Yesterday we started at 0 Dark thirty for the LA Convention Center and spent the day listening to presentations about security projects, research, and technology.  It wasn't all dull work. We also got to give our own presentations. I didn't realize we were going to do that and had little to say. I did make the point that it would be a lot better for security if we were to treat the American people as citizens of a Republic, not subjects of an empire. "Trust the professionals and stay out of the way" is not good policy. Oddly enough, that seemed to go over pretty well.

   

Allison Barrie, Fox News Security Analyst and commentator, is covering the show. Allison was formerly a professional ballet dancer, and has just earned her Ph.D. in political science. She's based in London.

David Brin gives an impassioned address.

Today will be another day at the Homeland Security conference in LA Convention Center. I'll catch up sometime.

More on that MRI report when I get a chance. It's complicated.

===========

Had a bunch of writers and DHS officials over to Chaos Manor after a long day at the conference. I'll try to get a conference report done when this is all over, but it's getting late, I have to get up, and there's just not a lot of time left before I have to get to bed.

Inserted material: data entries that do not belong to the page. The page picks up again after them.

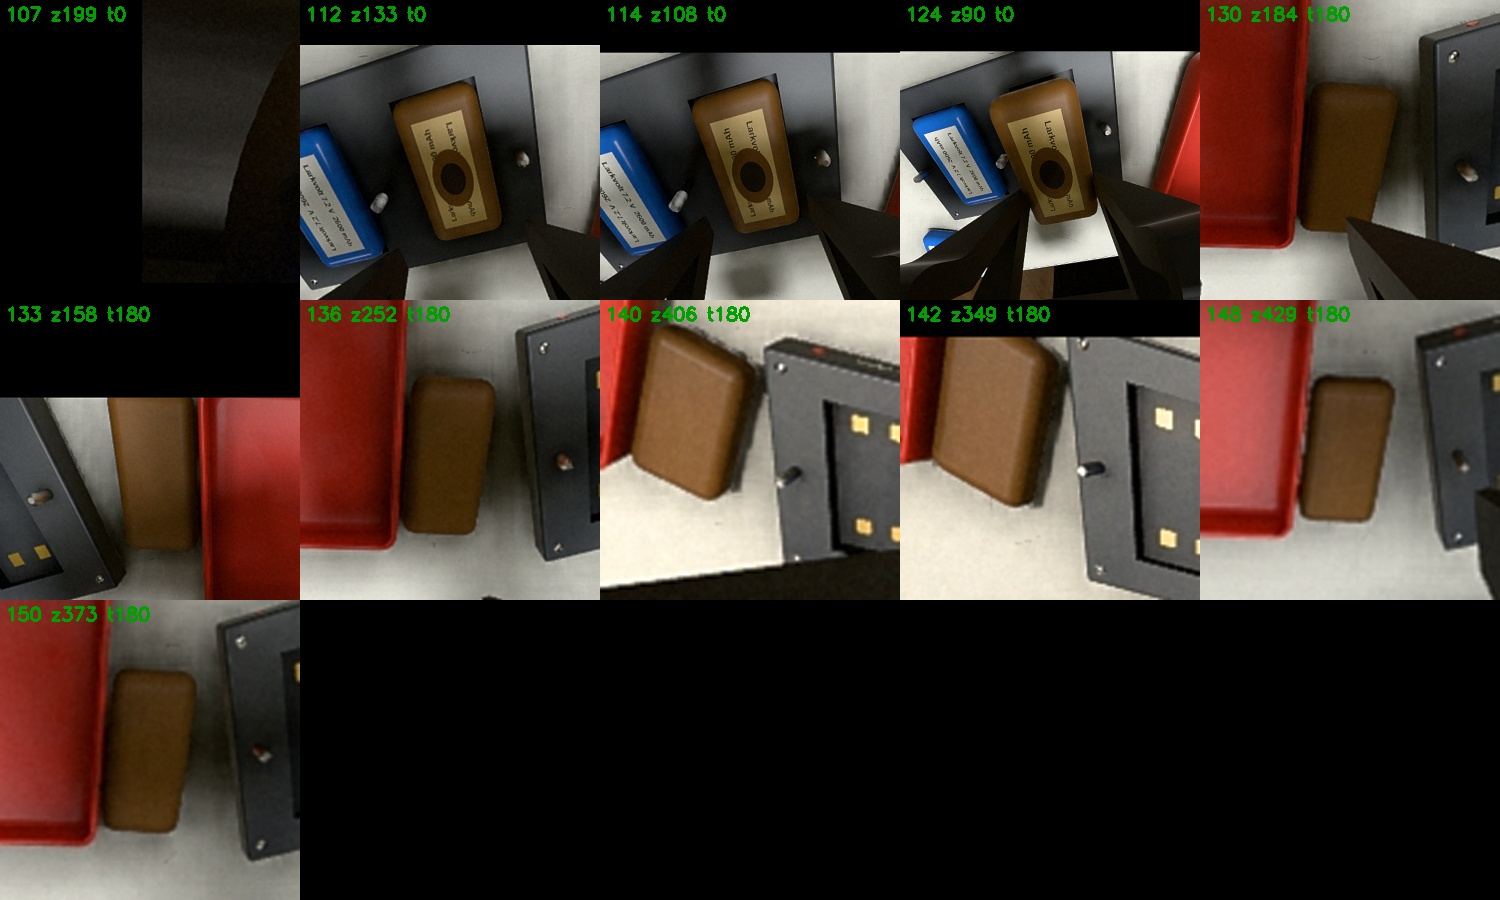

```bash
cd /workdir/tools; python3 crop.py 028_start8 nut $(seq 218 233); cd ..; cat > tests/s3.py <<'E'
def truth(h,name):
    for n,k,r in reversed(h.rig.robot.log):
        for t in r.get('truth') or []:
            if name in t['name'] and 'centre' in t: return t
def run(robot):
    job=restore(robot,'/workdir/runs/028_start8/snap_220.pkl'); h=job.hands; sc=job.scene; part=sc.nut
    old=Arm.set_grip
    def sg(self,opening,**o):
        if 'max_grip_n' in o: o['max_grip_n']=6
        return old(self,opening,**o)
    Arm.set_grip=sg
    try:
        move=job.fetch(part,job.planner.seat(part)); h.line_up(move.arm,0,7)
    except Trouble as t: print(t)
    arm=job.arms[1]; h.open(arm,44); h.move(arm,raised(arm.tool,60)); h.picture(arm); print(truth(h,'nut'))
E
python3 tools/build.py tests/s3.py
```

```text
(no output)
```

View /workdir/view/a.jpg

We had our own small conference during a lull in the action. Here's Greg Bear

=========

The Israeli general responsible for the Gaza borders gave a long report today. Of several hundred attempted suicide bombers, not one got across in his sector, of which he is greatly proud. Of course the Israelis are considerably more ruthless, and under many fewer legal restraints. They can use UAV's to patrol the border and intercept crossers. More on this another time.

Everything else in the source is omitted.